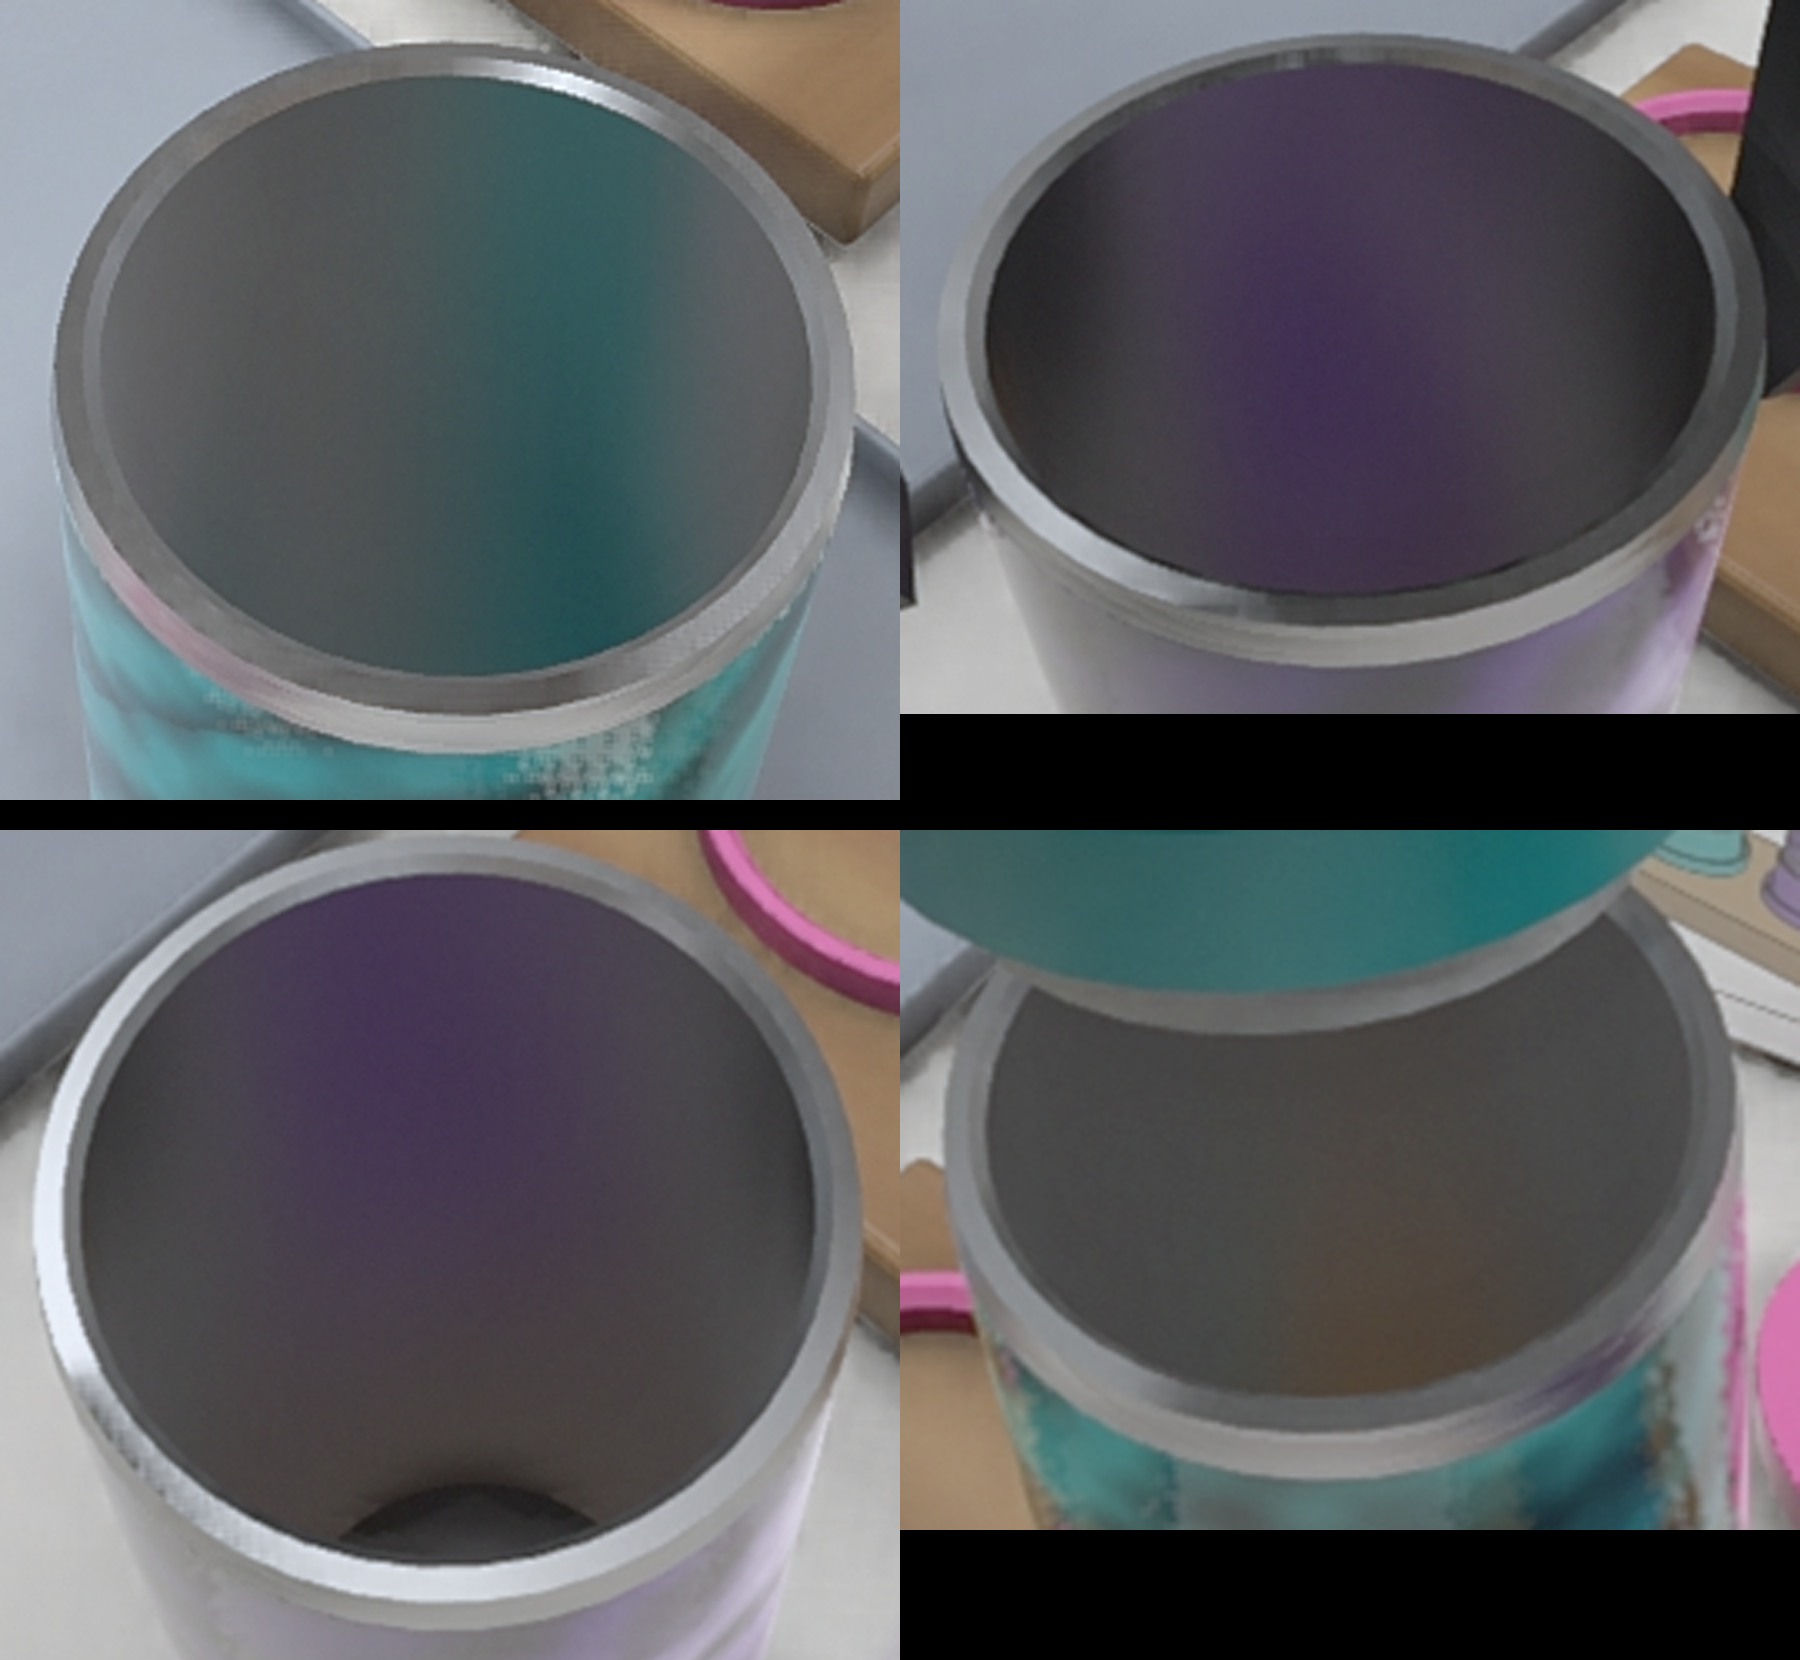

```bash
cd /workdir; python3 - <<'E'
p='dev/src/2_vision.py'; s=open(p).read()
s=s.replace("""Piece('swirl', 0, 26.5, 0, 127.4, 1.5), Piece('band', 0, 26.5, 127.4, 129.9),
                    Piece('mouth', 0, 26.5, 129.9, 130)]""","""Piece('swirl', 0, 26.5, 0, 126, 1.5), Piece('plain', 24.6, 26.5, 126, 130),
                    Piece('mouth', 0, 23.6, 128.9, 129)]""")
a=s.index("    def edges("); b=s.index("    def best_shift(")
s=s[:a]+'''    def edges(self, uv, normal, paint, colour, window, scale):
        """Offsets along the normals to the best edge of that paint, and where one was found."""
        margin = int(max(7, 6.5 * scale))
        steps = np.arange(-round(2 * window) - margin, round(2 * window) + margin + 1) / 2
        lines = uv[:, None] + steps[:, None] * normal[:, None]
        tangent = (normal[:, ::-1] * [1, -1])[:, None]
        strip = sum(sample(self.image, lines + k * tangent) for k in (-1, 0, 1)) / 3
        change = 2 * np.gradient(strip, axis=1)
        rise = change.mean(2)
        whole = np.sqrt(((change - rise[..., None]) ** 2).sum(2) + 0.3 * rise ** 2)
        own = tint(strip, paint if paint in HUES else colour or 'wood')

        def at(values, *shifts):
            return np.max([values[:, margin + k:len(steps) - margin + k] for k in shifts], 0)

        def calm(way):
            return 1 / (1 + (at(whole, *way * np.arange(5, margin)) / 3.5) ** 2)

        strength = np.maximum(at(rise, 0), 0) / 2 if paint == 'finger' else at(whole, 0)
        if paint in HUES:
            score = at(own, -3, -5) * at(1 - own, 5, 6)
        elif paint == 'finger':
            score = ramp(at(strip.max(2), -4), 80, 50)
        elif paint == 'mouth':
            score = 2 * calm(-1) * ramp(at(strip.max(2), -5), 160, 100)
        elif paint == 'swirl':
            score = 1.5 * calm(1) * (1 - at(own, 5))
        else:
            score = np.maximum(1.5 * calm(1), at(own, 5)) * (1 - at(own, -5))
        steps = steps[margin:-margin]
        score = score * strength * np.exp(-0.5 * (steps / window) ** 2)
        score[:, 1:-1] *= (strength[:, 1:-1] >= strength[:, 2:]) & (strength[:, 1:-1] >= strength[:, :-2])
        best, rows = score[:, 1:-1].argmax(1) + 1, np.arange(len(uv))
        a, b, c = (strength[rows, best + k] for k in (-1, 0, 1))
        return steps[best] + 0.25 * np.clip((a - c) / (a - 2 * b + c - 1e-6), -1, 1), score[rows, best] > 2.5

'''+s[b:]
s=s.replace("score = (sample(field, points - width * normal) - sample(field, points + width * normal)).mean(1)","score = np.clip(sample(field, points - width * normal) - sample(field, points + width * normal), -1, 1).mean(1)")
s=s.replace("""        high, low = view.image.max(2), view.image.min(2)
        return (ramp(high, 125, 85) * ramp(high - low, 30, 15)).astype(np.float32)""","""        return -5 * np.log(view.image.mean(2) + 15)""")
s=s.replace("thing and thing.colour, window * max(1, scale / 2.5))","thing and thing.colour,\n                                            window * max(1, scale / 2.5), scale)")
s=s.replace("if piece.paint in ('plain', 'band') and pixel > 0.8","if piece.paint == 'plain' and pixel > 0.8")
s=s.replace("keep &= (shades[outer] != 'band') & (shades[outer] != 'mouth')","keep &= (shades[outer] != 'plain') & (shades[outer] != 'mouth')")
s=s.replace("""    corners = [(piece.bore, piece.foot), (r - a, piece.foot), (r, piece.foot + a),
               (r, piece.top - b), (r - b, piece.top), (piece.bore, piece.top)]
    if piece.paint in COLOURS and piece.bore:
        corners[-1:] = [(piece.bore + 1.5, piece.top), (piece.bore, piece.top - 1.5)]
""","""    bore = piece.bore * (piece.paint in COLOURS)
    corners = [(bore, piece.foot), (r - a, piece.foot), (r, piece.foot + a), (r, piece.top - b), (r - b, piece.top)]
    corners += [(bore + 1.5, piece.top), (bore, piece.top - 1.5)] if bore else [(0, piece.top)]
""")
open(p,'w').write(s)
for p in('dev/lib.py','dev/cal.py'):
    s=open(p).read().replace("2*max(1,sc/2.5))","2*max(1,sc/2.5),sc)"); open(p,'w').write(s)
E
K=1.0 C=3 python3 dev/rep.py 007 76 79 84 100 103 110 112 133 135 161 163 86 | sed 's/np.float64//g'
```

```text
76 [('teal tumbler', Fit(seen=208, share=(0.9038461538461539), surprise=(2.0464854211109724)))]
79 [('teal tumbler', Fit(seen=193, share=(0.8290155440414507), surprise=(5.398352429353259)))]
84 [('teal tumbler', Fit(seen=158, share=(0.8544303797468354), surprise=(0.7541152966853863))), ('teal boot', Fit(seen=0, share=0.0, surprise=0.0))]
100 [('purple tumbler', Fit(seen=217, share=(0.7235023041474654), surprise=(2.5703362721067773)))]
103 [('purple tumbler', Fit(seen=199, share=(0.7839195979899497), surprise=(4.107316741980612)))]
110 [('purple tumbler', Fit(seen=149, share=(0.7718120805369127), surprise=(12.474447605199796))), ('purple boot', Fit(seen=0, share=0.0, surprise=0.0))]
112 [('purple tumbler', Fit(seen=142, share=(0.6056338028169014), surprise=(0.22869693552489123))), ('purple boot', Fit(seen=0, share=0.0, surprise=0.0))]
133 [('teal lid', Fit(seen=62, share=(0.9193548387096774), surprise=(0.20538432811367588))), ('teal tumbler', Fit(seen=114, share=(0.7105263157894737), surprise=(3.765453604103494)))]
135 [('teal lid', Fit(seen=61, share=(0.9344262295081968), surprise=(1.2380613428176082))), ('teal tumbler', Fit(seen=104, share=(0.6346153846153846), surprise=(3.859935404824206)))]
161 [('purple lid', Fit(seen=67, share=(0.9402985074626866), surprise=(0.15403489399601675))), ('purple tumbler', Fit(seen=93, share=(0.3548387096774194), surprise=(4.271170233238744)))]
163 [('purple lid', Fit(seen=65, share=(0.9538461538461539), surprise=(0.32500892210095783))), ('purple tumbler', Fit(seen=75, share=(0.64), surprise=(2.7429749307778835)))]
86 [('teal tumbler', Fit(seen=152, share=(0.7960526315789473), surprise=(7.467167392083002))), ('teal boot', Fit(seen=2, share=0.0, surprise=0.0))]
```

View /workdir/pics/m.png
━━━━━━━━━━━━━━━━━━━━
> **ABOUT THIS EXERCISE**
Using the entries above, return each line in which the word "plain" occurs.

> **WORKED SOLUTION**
                    Piece('mouth', 0, 26.5, 129.9, 130)]""","""Piece('swirl', 0, 26.5, 0, 126, 1.5), Piece('plain', 24.6, 26.5, 126, 130),
s=s.replace("if piece.paint in ('plain', 'band') and pixel > 0.8","if piece.paint == 'plain' and pixel > 0.8")
s=s.replace("keep &= (shades[outer] != 'band') & (shades[outer] != 'mouth')","keep &= (shades[outer] != 'plain') & (shades[outer] != 'mouth')")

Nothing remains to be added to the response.